Bienvenido a Sector Ejecutivo, revista de Economía y Empresas / España, Nº 220 Abril de 2017

Enrique Díaz Tejeiro, presidente de Solaria


Juan Comas

Solaria Energía y Medio Ambiente es un ejemplo de compañía por su rápida expansión e innovación tecnológica. En pocos años de andadura se ha posicionado como una de las empresas líderes del sector de energías renovables permitiéndole iniciar en 2009 su internacionalización. Este paso fue fruto del buen hacer de los dos verdaderos ejecutivos de Solaria y a la vez hijos del presidente de la compañía, Enrique Díaz Tejeiro, que como él mismo reconoce “son quienes llevan las riendas de la empresa cada día”. Su aventura bursátil es el otro gran logro de Solaria, pues tiene el honor de ser la primera empresa solar que cotiza en la Bolsa Española.

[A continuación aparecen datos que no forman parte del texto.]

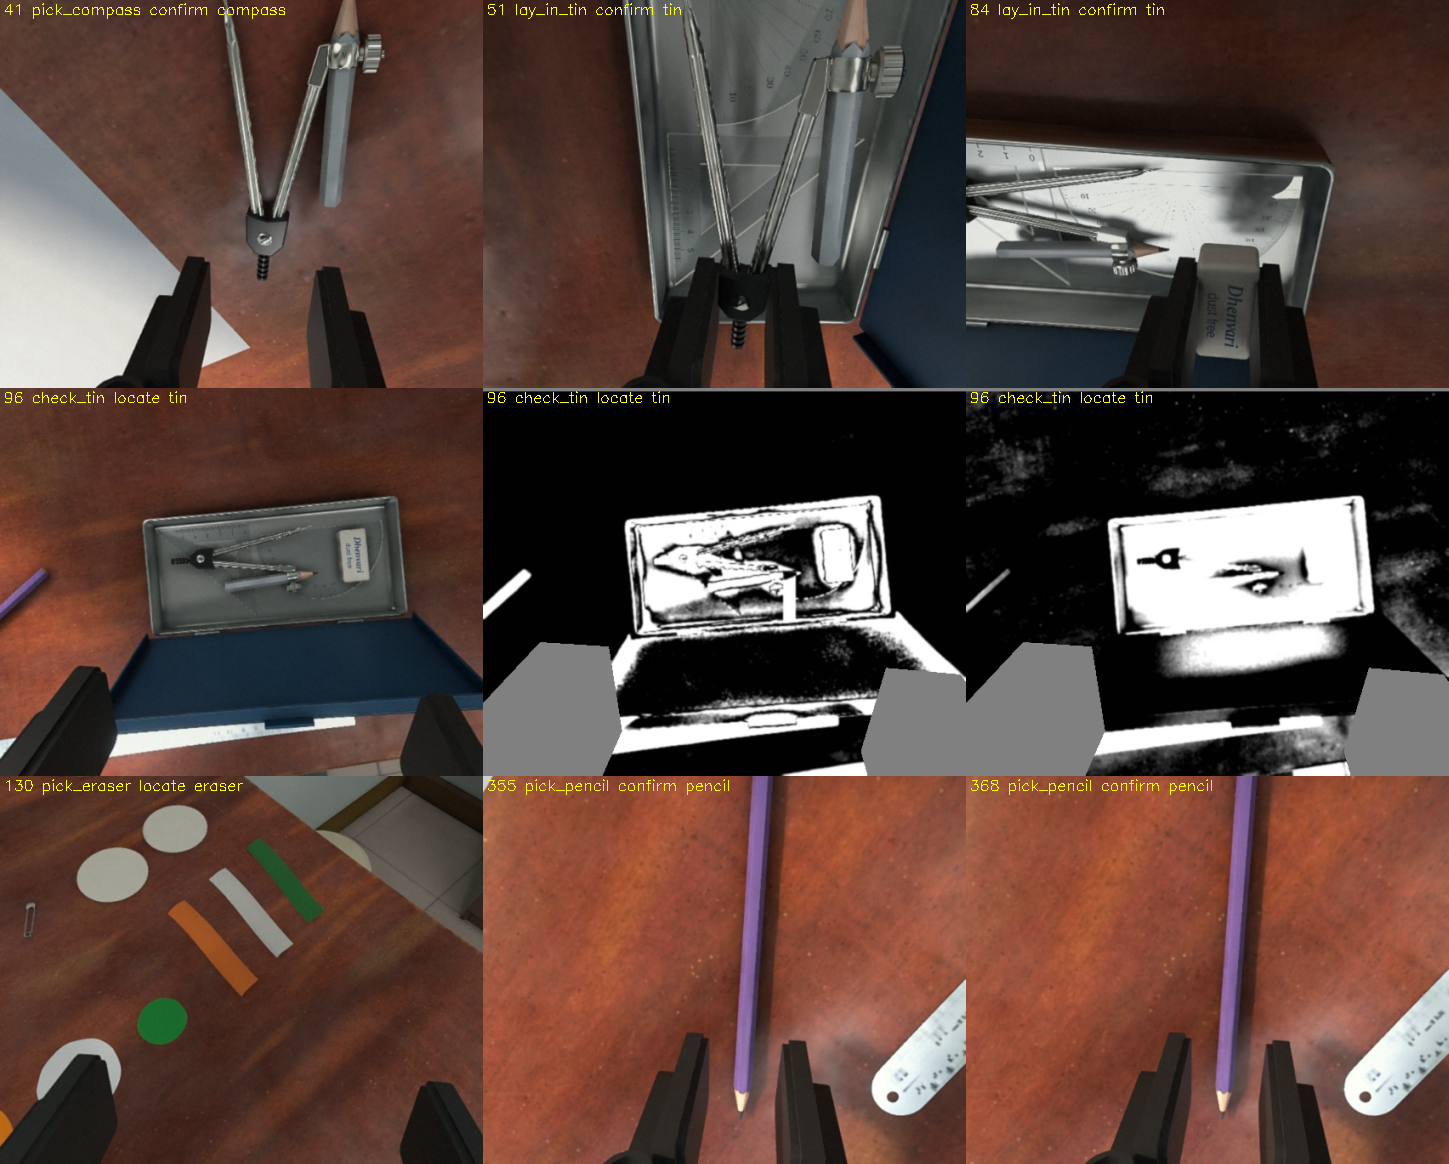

¿Por qué decidió crear Solaria en 2002?
Decidí poner en marcha Solaria porque detecté que había necesidad de una compañía como ésta en el mercado de energía solar. Antes de crear Solaria empecé a hacer algunas instalaciones solares con otra empresa que tuve anteriormente y ante la creciente demanda mi familia y yo nos dimos cuenta de que era necesario independizar nuestra actividad en instalaciones solares del resto de funciones, entre ellas la climatización, que desempeñábamos con esa misma empresa. Solaria nació en noviembre de 2002 con un capital de 6.000 euros que aportamos los cinco miembros que conformamos la familia. A partir de ese momento, comenzamos a realizar instalaciones solares a través de Solaria, tanto térmicas como fotovoltaicas. En 2005 decidimos poner en marcha una fábrica propia, ya que hasta entonces comprábamos módulos a una empresa sevillana que los importaba de Israel. La demanda fue tan grande que la fábrica se quedó pequeña y pensamos que necesitaríamos más recursos, de ahí que decidiéramos en junio de 2007 salir a Bolsa. La aventura bursátil de Solaria tuvo un gran éxito y conseguimos todos los recursos necesarios para las inversiones que vinieron posteriormente, como la puesta en marcha de nuevas líneas de fabricación, la fábrica de células, la compra de terreno para almacenaje, la construcción de la fábrica de La Rioja. A día de hoy el 62% del accionariado de la compañía es de la familia y el 38% restante está en Bolsa en manos de accionistas minoritarios.
En cuanto al aspecto productivo, háblenos de la tecnología que aplican y la política de calidad que tanto cuidan.
La tecnología de Solaria la importamos de EE.UU. Mis hijos y yo estuvimos en Chicago y Boston visitando las fábricas de energía solar de estas zonas y decidimos traer a España esa línea de producción que, a día de hoy, está muy mejorada. Cuidamos mucho del I+D+I y en 2010 adjudicamos a este departamento un presupuesto del 2% de la facturación total. Gracias a esta apuesta el centro de investigación y desarrollo de Solaria, localizado en nuestras instalaciones de Puertollano trabaja en el desarrollo de nuevas tecnologías junto con las principales Universidades del país. La reducción del coste de materiales, las economías de escala, la mejora de la eficiencia de las células y las técnicas de fabricación son algunas de las áreas en las que está trabajando Solaria para hacer de la energía fotovoltaica una energía compatible con las fuentes de energía tradicionales.
Creo que estas son razones suficientes para que en 2011 incrementemos hasta el 3% de la facturación total de la compañía el presupuesto que dedicamos al departamento de I+D+I.